Governance 'a rising issue' for Asia-Pacific insurers
Governance is an issue growing in importance for insurance companies in the Asia-Pacific region and outweighs environmental risk, a new report from S&P says.
S&P has just published its first-ever series of ESG (Environmental, Social, Governance) report cards for the insurance sector.
The ESG factors materially influence about 5% of S&P’s credit ratings on insurers in the Asia-Pacific.
“Governance is increasingly important to maintain public trust,” the ratings agency says. “This factor is more likely to be a negative drag for insurers in the region, as reflected in recent examples of regulatory intervention or breakdowns in risk management culture and compliance standards.”
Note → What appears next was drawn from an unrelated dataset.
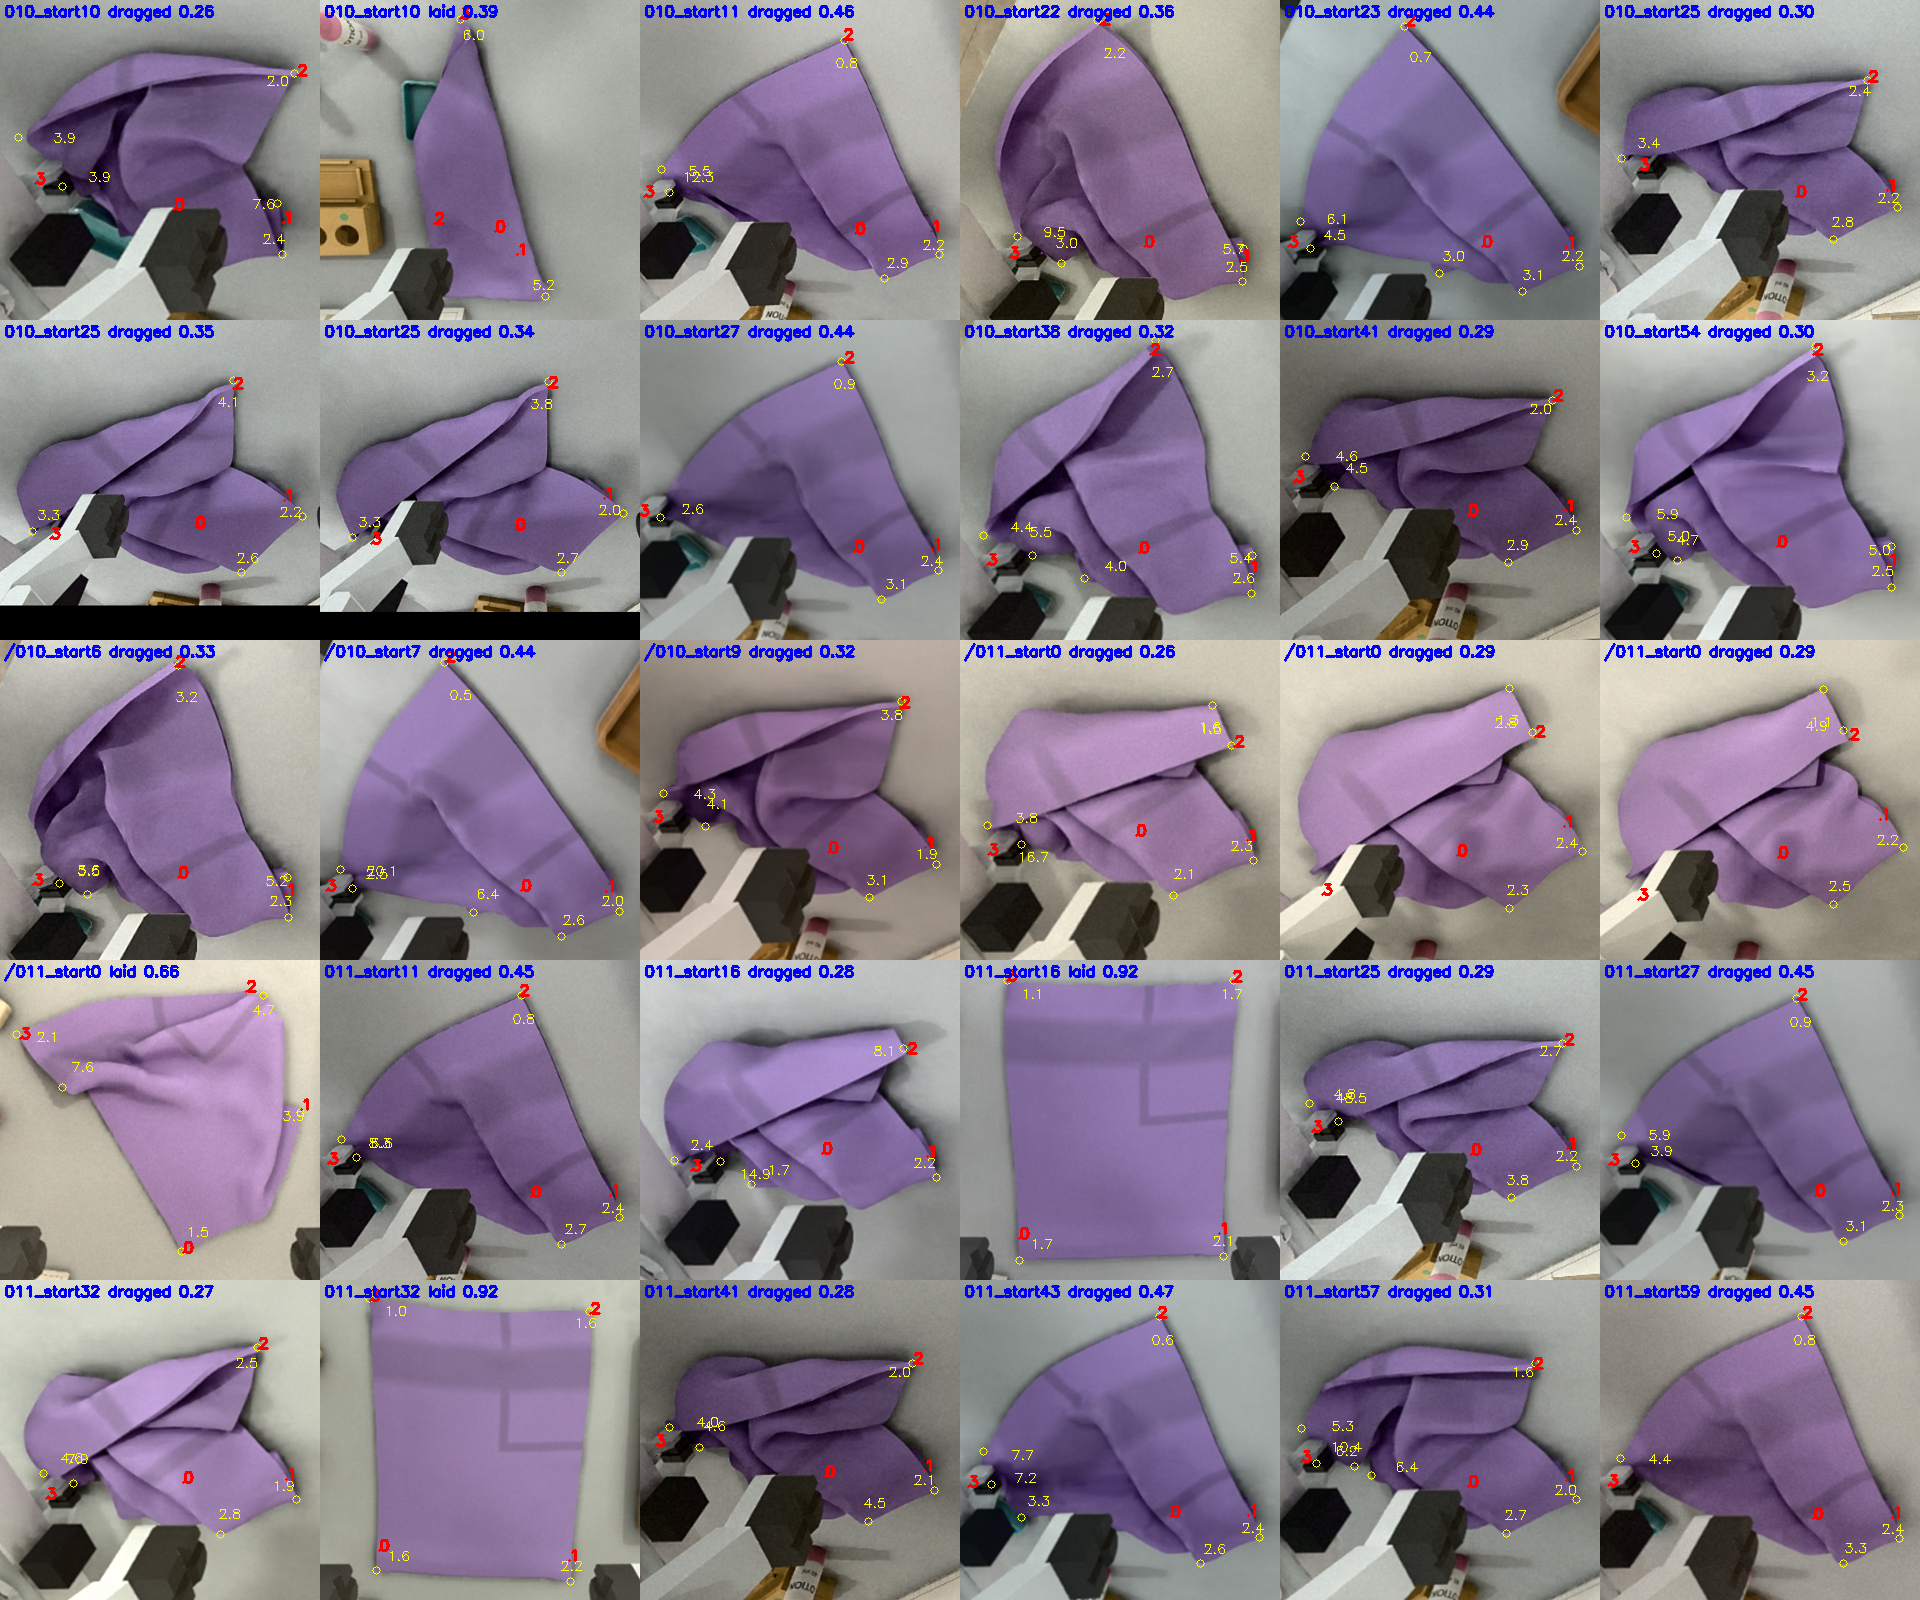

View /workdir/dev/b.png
It points to the example of AMP Life, where governance concerns in the fallout of the financial services royal commission weakened credit quality and the brand damage undermined its business profile, with high asset management outflows.
Direct risks and opportunities for insurers lie in treating customers fairly, ensuring proper governance and transparency and enabling gender equality in the workforce, the ratings agency says.
Indirectly, insurers also assume their counterparties' exposure to risks through their investment portfolios and insurance liabilities. In many cases the indirect sources of ESG risk can be more material than the direct sources.
S&P says environmental risk mostly influences property reinsurance, though the recent bushfires in Australia underline broader climate change risks.
Social factors are more relevant to life and health insurers' creditworthiness, “given their susceptibility to demographic changes, such as consumer behaviour, mortality and morbidity trends”.
It also highlights IAG’s work in balancing equitable customer outcomes around coverage and affordability under increasing community and regulatory expectation and scrutiny.
QBE’s exposure to ESG is assessed as moderate, with social risks broadly in line with global multi-line peers, although catastrophes and adverse large risk claims experience mean the insurer may be slightly more affected by environmental issues than other higher-rated global multi-line peers.
“We view QBE's risk management and risk culture positively, with appropriate investment in monitoring systems and controls,” S&P says. “Its governance framework is well developed.”
Suncorp Group's environmental and social risk factors are assessed as aligned with its peers, as are corporate governance practices.